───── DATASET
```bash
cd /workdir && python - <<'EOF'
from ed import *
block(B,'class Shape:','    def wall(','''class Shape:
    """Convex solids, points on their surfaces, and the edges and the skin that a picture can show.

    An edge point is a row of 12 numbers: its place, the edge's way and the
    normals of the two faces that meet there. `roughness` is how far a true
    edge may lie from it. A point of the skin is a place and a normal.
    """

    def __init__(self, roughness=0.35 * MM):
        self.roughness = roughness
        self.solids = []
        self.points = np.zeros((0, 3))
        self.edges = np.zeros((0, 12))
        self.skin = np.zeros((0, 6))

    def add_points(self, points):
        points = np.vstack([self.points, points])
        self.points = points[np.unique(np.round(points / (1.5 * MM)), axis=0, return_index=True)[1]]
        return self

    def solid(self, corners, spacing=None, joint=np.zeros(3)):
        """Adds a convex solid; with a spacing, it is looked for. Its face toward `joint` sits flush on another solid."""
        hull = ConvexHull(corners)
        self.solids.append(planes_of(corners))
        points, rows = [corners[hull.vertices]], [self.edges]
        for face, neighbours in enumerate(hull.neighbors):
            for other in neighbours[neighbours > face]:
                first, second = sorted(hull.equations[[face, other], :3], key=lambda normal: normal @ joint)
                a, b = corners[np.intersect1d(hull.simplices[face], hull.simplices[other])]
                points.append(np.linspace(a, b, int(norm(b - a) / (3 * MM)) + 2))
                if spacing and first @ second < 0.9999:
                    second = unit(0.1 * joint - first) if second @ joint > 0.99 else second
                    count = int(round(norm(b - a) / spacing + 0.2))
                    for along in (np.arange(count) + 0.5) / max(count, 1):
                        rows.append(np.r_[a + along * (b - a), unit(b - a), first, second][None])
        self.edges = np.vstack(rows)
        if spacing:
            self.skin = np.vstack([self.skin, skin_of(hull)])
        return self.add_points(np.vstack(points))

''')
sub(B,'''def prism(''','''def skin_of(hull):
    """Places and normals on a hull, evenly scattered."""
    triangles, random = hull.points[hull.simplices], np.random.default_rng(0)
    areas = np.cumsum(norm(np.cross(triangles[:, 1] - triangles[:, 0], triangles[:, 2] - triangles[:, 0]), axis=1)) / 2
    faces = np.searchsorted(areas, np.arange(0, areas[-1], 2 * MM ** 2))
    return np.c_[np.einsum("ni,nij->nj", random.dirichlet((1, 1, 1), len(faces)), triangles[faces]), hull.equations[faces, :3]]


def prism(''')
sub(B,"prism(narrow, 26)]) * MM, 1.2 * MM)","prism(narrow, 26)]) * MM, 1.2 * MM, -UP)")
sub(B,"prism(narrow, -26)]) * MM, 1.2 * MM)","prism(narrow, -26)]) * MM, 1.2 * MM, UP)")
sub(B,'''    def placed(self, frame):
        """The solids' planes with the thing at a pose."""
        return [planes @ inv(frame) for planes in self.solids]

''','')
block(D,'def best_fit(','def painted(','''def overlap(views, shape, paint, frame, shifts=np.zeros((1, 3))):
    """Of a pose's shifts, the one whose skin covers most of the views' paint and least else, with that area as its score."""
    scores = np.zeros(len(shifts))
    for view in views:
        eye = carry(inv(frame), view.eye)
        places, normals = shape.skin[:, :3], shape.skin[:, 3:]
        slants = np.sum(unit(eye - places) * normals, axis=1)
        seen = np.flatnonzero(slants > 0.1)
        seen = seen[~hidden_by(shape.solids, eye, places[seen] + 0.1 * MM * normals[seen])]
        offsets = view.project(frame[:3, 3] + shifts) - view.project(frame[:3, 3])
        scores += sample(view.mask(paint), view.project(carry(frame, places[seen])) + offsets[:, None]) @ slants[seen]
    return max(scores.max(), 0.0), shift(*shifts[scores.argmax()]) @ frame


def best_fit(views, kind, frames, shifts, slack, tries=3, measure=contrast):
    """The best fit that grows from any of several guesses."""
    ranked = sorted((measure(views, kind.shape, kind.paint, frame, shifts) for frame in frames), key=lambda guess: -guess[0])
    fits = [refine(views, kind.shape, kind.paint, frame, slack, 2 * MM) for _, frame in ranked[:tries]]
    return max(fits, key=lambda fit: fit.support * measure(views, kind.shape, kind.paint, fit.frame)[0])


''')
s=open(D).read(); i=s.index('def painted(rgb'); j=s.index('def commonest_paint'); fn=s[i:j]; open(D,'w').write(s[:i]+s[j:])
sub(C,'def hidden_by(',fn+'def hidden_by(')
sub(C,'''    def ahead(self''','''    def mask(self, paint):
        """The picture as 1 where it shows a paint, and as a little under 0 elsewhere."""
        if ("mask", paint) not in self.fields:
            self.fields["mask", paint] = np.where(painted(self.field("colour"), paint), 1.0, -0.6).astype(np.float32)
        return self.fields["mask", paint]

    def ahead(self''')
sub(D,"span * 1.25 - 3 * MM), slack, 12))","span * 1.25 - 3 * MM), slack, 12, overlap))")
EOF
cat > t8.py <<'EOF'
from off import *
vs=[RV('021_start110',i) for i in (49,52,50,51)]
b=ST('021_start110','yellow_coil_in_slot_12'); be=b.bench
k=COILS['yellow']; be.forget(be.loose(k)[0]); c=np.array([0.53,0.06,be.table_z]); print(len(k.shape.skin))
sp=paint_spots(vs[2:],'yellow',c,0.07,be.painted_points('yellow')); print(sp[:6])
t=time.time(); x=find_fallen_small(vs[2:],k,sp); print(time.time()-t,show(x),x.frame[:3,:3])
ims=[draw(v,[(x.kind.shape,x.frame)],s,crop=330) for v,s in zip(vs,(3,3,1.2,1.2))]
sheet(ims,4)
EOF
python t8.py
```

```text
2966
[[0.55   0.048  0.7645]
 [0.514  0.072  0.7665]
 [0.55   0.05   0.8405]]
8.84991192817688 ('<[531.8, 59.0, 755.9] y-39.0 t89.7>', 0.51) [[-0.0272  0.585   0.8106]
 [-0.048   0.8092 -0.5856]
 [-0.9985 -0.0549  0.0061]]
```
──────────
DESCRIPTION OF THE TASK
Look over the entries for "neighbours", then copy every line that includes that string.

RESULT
        for face, neighbours in enumerate(hull.neighbors):
            for other in neighbours[neighbours > face]:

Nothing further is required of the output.